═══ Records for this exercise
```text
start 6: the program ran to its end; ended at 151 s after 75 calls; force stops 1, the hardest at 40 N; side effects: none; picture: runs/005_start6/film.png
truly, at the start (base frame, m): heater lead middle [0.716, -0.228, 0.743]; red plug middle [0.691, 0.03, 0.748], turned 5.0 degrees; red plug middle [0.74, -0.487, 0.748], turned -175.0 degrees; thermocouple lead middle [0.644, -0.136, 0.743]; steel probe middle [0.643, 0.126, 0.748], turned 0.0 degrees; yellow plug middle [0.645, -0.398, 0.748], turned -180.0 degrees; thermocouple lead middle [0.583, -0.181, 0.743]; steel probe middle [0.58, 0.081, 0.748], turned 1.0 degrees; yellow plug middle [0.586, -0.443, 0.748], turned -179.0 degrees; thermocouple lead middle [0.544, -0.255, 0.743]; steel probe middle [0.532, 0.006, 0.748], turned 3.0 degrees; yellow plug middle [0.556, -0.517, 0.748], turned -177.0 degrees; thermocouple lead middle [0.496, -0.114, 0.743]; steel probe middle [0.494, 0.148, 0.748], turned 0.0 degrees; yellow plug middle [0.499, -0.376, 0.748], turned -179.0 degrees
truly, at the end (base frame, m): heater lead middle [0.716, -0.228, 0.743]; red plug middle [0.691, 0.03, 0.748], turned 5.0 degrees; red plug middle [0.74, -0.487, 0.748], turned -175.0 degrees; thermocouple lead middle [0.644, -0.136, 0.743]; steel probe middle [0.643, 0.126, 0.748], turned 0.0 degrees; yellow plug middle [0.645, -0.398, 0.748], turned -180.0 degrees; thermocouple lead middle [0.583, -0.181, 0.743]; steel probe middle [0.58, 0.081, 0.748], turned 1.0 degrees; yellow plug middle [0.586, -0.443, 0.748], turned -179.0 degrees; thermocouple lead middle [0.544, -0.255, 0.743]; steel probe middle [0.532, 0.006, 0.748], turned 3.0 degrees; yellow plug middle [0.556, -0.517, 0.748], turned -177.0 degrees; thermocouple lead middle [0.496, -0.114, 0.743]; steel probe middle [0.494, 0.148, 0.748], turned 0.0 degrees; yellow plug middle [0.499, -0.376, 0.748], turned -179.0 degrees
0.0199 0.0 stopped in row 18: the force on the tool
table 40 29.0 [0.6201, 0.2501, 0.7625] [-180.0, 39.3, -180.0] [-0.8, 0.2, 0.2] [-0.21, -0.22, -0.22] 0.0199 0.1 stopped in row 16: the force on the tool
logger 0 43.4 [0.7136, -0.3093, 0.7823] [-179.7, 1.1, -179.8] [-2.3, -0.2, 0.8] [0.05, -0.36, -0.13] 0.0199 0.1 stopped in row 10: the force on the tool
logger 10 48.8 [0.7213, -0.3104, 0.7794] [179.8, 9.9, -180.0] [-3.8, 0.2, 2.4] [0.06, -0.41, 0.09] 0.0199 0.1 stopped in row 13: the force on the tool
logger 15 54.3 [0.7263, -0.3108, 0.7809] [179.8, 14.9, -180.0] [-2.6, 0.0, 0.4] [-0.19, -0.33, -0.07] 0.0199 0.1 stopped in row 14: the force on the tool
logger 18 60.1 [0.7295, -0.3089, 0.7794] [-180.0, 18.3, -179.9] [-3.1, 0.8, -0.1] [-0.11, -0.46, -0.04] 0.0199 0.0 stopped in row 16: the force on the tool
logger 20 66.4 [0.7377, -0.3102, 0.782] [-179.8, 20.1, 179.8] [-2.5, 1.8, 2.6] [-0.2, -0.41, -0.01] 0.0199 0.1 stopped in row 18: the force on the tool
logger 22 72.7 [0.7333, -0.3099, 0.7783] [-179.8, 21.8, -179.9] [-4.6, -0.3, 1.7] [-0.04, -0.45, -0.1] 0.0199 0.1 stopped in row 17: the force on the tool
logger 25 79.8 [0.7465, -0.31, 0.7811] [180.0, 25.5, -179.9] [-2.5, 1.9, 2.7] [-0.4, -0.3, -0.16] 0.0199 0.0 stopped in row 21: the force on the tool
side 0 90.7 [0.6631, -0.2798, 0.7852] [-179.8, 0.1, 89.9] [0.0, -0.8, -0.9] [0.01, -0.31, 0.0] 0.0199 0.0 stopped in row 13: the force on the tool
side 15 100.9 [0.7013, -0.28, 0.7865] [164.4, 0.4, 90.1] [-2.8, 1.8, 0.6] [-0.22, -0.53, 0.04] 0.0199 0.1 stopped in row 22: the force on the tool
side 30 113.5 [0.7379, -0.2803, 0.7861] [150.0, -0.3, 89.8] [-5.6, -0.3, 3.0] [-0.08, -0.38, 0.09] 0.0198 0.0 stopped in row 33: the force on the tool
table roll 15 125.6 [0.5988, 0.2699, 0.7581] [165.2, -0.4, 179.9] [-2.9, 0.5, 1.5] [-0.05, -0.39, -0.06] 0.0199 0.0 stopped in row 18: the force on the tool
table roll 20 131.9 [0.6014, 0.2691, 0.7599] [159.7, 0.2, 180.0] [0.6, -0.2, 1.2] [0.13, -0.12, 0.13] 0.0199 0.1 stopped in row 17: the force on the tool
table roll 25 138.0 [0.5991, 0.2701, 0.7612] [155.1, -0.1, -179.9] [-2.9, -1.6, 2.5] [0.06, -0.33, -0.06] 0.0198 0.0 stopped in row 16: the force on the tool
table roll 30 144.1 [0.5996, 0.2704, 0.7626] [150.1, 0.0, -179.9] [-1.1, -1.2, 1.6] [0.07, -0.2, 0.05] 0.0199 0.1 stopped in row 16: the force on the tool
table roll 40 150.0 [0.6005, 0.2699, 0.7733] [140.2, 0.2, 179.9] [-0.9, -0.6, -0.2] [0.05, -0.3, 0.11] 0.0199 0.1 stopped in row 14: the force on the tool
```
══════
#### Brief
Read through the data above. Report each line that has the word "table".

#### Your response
table 40 29.0 [0.6201, 0.2501, 0.7625] [-180.0, 39.3, -180.0] [-0.8, 0.2, 0.2] [-0.21, -0.22, -0.22] 0.0199 0.1 stopped in row 16: the force on the tool
table roll 15 125.6 [0.5988, 0.2699, 0.7581] [165.2, -0.4, 179.9] [-2.9, 0.5, 1.5] [-0.05, -0.39, -0.06] 0.0199 0.0 stopped in row 18: the force on the tool
table roll 20 131.9 [0.6014, 0.2691, 0.7599] [159.7, 0.2, 180.0] [0.6, -0.2, 1.2] [0.13, -0.12, 0.13] 0.0199 0.1 stopped in row 17: the force on the tool
table roll 25 138.0 [0.5991, 0.2701, 0.7612] [155.1, -0.1, -179.9] [-2.9, -1.6, 2.5] [0.06, -0.33, -0.06] 0.0198 0.0 stopped in row 16: the force on the tool
table roll 30 144.1 [0.5996, 0.2704, 0.7626] [150.1, 0.0, -179.9] [-1.1, -1.2, 1.6] [0.07, -0.2, 0.05] 0.0199 0.1 stopped in row 16: the force on the tool
table roll 40 150.0 [0.6005, 0.2699, 0.7733] [140.2, 0.2, 179.9] [-0.9, -0.6, -0.2] [0.05, -0.3, 0.11] 0.0199 0.1 stopped in row 14: the force on the tool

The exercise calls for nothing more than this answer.